To find statistical differences between hPS cells and TE cells, a Student’s t-test for two independent samples was performed (scipy (version 1.11.4) Python package). The Benjamini–Hochberg FDR was used to correct P values for multiple comparisons (statsmodel (v. 0.14.1) Python package). The level of significance for corrected P values was set to 0.05. Proteins with fold change values (TE/hPS cells) greater than 1 were considered upregulated. GO analysis of upregulated proteins was performed using String-db.org43 (version 12.0).

Pseudobulk dataset of TE-like and hPS cells

As a ‘bulk’ dataset, we considered 100-cell runs, both TE-like and hPS cells analyzed together (six runs in total). We filtered out all proteins that were missing in three or more runs.

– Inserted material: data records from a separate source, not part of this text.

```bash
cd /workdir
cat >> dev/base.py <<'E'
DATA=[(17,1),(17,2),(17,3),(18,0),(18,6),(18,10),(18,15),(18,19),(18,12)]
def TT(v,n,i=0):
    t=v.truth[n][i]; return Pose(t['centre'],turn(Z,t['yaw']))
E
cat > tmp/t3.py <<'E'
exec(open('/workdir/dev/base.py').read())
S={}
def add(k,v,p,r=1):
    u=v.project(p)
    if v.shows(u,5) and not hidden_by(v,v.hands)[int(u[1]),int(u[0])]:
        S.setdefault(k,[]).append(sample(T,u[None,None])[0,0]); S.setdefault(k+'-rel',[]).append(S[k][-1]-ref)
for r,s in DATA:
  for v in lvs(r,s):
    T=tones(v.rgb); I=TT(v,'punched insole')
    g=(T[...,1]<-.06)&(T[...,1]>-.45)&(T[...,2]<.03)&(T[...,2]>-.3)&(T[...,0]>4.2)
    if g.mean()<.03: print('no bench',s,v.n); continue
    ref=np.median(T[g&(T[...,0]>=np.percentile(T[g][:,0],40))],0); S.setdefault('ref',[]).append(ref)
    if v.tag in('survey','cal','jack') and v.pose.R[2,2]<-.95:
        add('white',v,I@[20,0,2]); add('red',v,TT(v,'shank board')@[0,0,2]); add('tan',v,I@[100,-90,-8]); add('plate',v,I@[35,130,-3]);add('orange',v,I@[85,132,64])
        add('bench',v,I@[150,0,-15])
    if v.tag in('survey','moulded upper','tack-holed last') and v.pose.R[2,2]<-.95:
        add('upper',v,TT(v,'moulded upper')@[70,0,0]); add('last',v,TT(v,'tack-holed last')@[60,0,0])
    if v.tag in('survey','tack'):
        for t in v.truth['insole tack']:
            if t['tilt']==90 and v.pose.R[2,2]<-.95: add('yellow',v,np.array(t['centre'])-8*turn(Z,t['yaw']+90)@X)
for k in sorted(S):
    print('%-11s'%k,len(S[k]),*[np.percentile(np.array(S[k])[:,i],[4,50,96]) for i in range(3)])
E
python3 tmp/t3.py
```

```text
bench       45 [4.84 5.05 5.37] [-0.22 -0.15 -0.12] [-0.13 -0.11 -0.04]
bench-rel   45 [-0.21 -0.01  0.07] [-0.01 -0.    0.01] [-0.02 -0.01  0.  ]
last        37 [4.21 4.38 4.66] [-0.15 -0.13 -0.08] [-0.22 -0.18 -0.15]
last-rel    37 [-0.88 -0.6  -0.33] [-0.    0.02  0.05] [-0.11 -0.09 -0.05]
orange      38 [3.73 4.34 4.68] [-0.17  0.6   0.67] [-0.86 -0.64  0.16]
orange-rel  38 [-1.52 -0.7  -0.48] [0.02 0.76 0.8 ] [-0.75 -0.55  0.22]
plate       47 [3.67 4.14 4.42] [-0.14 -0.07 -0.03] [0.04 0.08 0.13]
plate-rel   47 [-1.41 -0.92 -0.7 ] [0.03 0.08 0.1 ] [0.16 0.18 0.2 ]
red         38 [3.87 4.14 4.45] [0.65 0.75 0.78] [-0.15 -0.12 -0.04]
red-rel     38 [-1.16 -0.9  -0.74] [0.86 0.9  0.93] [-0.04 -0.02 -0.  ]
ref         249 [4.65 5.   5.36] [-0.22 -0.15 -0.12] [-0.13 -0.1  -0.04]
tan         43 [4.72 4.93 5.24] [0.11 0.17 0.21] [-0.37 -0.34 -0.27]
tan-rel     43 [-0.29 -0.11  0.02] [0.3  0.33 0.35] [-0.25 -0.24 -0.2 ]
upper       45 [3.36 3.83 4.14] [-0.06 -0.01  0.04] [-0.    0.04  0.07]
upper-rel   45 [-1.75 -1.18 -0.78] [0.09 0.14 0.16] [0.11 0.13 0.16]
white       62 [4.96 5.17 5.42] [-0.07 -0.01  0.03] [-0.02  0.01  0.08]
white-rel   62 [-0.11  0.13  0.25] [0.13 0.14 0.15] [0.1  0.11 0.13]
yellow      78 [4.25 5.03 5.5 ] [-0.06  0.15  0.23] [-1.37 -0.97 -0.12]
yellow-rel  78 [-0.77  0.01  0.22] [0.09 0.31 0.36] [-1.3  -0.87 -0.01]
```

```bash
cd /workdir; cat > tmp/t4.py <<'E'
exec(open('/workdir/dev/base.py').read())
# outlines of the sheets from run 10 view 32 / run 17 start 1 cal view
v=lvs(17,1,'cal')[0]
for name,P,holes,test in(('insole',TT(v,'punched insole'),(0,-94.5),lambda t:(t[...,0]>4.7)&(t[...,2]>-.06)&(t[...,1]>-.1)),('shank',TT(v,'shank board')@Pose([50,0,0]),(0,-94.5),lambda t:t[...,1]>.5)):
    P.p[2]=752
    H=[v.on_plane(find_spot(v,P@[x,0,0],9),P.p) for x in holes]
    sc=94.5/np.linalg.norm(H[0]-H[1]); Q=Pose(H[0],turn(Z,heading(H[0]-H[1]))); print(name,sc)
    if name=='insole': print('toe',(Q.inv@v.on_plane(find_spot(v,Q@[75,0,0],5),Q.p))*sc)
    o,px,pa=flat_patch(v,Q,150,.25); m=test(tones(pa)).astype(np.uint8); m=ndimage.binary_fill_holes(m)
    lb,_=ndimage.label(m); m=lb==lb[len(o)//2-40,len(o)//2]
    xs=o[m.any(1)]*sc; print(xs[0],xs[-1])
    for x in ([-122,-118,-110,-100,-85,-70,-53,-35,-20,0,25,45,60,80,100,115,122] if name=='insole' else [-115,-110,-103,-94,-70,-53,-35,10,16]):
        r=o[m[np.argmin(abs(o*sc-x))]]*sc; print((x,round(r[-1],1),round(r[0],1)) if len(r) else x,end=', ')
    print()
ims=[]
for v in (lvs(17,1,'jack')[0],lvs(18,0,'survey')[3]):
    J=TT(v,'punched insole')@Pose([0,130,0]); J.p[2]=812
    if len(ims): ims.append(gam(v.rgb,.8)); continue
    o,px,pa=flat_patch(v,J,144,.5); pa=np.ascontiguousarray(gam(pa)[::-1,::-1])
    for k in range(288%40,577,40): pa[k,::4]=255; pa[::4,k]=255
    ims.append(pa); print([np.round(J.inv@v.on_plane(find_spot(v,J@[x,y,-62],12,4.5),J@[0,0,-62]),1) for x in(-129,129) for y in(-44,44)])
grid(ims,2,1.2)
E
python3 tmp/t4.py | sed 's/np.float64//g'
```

The missing values were substituted with intensities equal to the minimum in the dataset. Quantitative data were then transformed to log2 format and normalized to normal distribution. GO analysis of bulk data was performed the same way as for single-cell data.

Reporting summary

Further information on research design is available in the Nature Portfolio Reporting Summary linked to this article.